Поправка Джексона - Наталия Червинская
Шрифт:
Интервал:
Закладка:
К ночи, когда он уходил, ее лицо, так испугавшее его утром, уже казалось хорошо знакомым, и он боялся забыть его, это сегодняшнее лицо, потому что завтрашнее, он знал, будет уже другое, еще дальше уйдет. Сначала ее иконописный кубизм превратился в готику, предельное напряжение всех костей, сухожилий, устремленное вверх. Потом этот готический собор казался уже сгоревшим, пепельным костяком. Потом была уже клетка, за тонкими прутьями которой все билась и не могла освободиться Анечкина душа. Медицина была направлена на то, чтоб клетку эту чинить и укреплять, не отпуская ее душу на свободу как можно дольше. Он думал об этом — о явной несомненности Анечкиной души, которая проступала все яснее, чем меньше значения имела почти уже несуществующая плоть. Плоть-то он знал всю, досконально, с молодости, знал гораздо подробнее, чем самого себя, каждый миллиметр ее кожи изучил. А теперь и под кожей видел все: сухожилия, прикреплявшие к костям истлевшие остатки мышц, конструкцию каждого сустава.
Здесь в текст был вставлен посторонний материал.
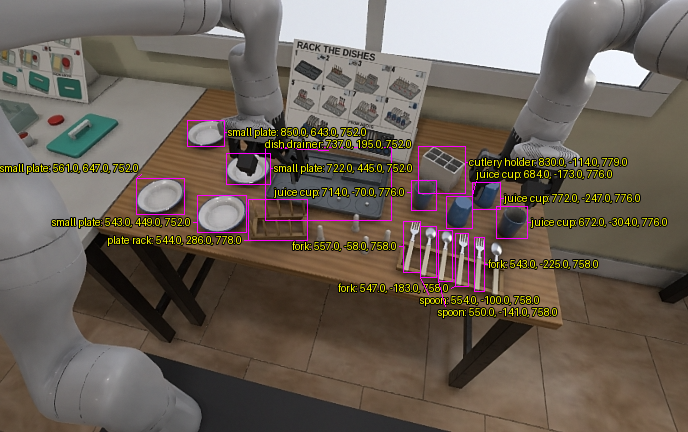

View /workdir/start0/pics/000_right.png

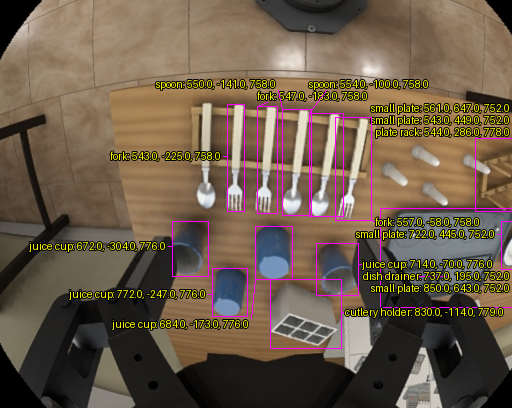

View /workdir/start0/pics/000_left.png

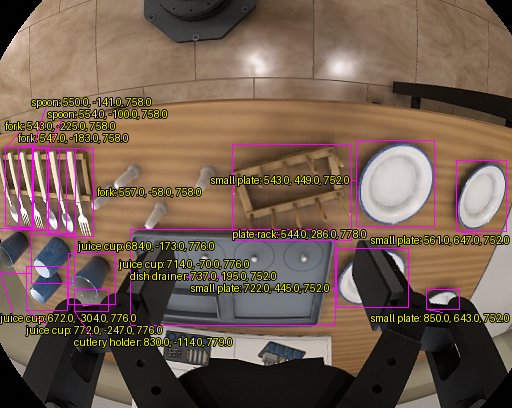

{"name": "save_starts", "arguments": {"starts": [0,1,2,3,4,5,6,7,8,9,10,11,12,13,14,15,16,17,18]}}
Но происходящее в душе ее было загадочно. И теперь, когда она не могла говорить — не более загадочно и не менее, чем за всю их долгую жизнь вместе. Не было для него более непонятного человека, чем Аня, потому что никого другого не пытался он понять так долго, с такой полной безнадежностью. Он давно знал, что женился по несчастной, неразделенной и безответной любви. Несчастная любовь далеко не всегда заканчивается разрывом и разлукой, вполне может включать и свадьбу, и долгую совместную жизнь.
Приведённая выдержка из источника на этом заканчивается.